Now all of this preamble was helpful in getting to the point which is, FINALLY, someone has made a 79 mm Rolling Box. I was anxious to try it and you can see the results of my first attempts above left. Yet another ZEN product from HBI, this well appointed and quality looking device works very well with the longer papers and one winds up with a very pleasant smoke. Does it work better than a regular hand roller? Not for me. But I must admit that I have seen people use rolling boxes with incredible artistry and dexterity. I have witnessed their ability to really crank out sticks.
The ZEN automatic Rolling Box also works well with the new pure tobacco (Connecticut Shade - just like good cigars) wrappers from Randy's we look at in our Rolling Papers Section this time. A sample of a finished stick is above right. Now the only thing I would say about the Randy's, when describing its use in the ZEN rolling box, is that the wrapper would work better if it had adhesive. It is more difficult to slobber enough on the rolling paper when using a rolling box as compared with a hand roller so thinner wetter sticks are what the ZEN box will create from the Randy's. Still the box is fun to use and does look very nice and the ceremony involved in its use has shown to be effective in moderating tobacco usage.

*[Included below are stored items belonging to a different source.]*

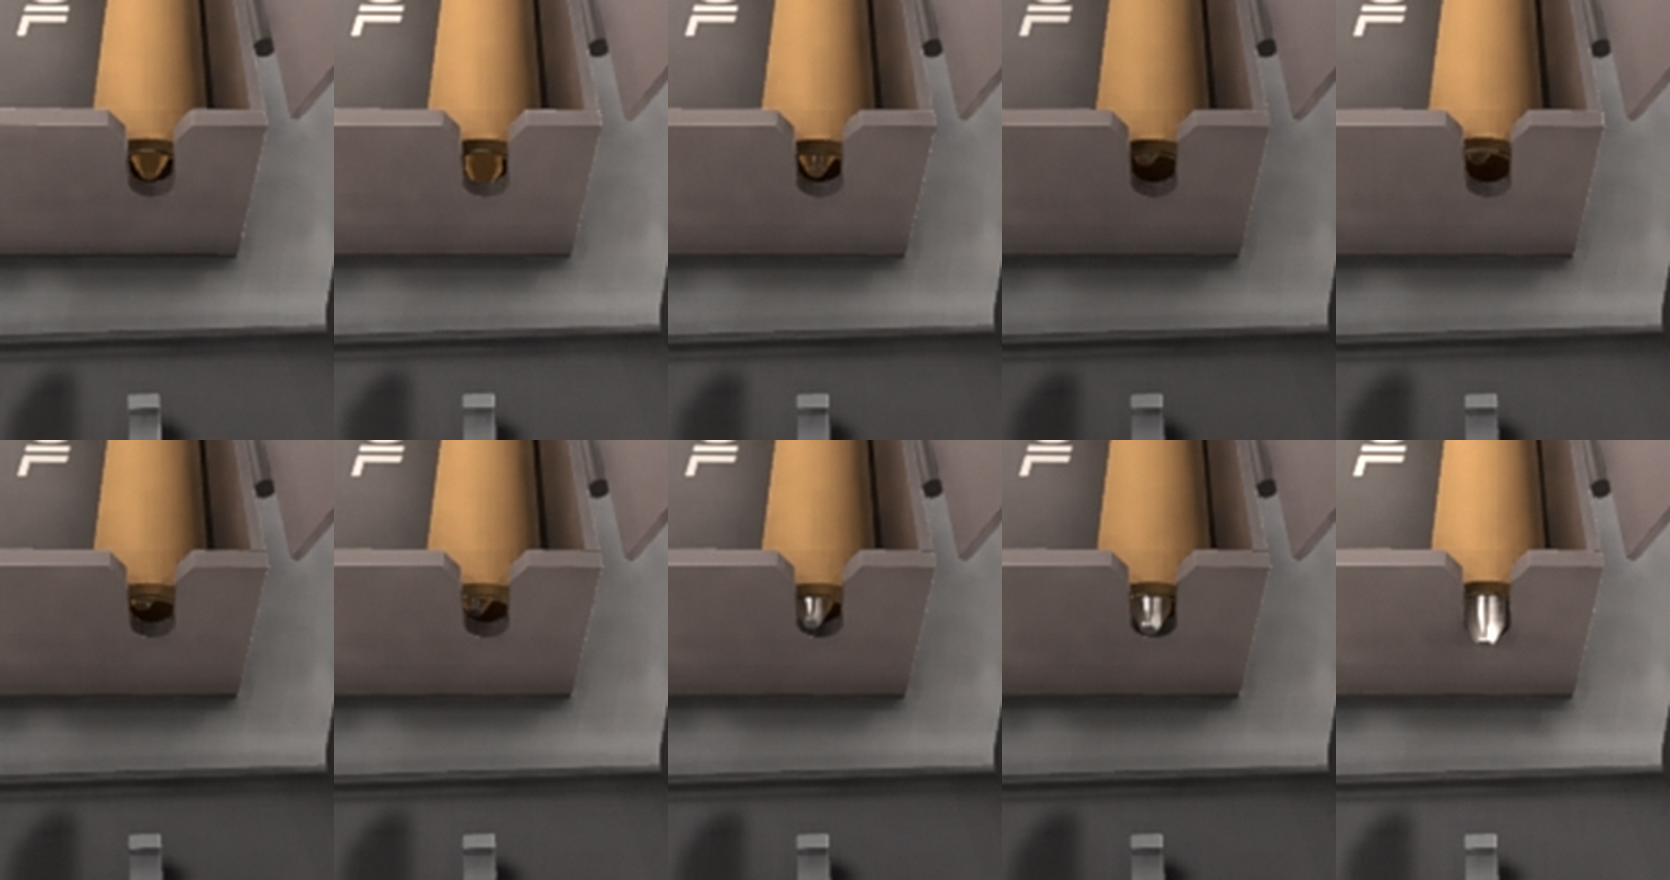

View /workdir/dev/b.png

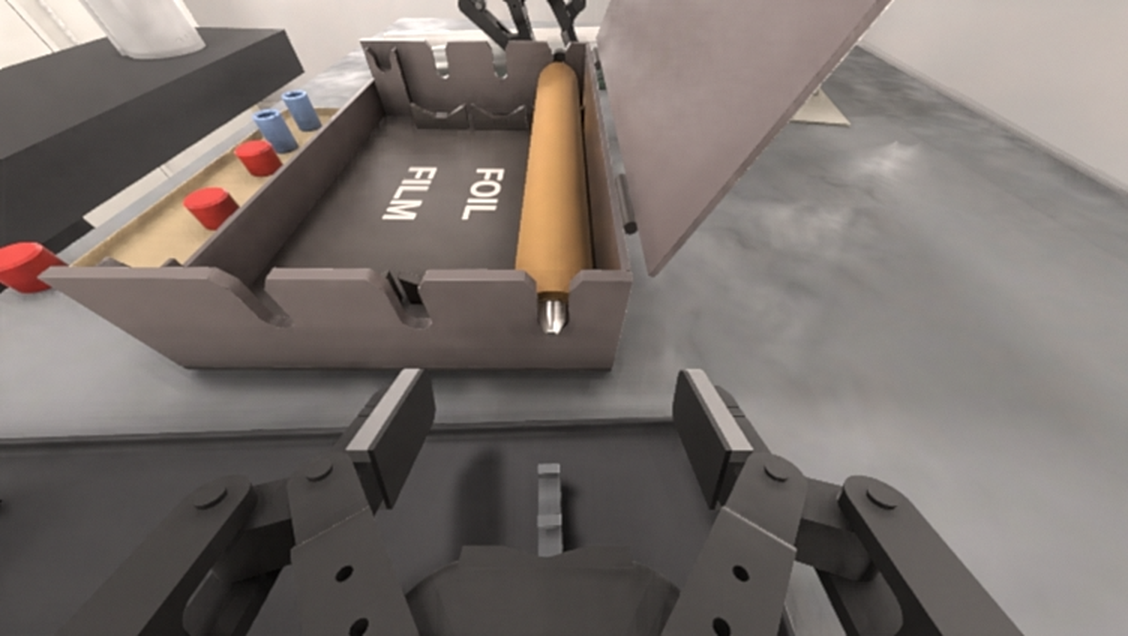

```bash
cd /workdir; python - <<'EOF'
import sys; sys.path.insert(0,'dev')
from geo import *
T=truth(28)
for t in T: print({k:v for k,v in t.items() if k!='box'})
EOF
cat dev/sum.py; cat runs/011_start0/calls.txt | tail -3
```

One word of warning, however. The instructions on the box (below left) remind one not to use too much tobacco in the unit as it will cause it to be difficult to operate. We found that to be an understatement. After I rolled a few dozen sticks to get the hang of the box, I then tried to roll a thicker (Camel unfiltered size) stick and when I applied the extra pressure necessary to get the roller to work, I broke the thing. The upright supports (see arrows in diagram) that stabilize the blanket actually bent outward, thus leaving the box useless from then on. I know it was my fault and ZEN was very clear in warning about too much tobacco, but I have overfilled other rolling boxes before without bending the supports. In those cases, the roller simply would not function but with the ZEN, I didn't use all THAT much pressure. As I said, if you follow their directions this won't happen to you and most people don't want that much tobacco in their stick anyway. Bottom line is that this extra long rolling box is a great idea and, if treated carefully, will make wonderful 79 mm smokes. Just take ZEN's word for it when they warn of overfilling the unit, and if any resistance is felt, stop immediately and take out some tobacco. With these simple precautions there is no reason to believe this rolling box would not last for years. We have no pricing yet on this item, but if it follows the pattern of other ZEN products, it will likely cost less than the competition. If you are a rolling box person, you gotta have one of these. In fact were I into rolling more, I would have one of every brand mentioned above as they make great collectibles. ZEN makes a 70 mm box as well. However, we think you will like the flavor improvement the added length affords.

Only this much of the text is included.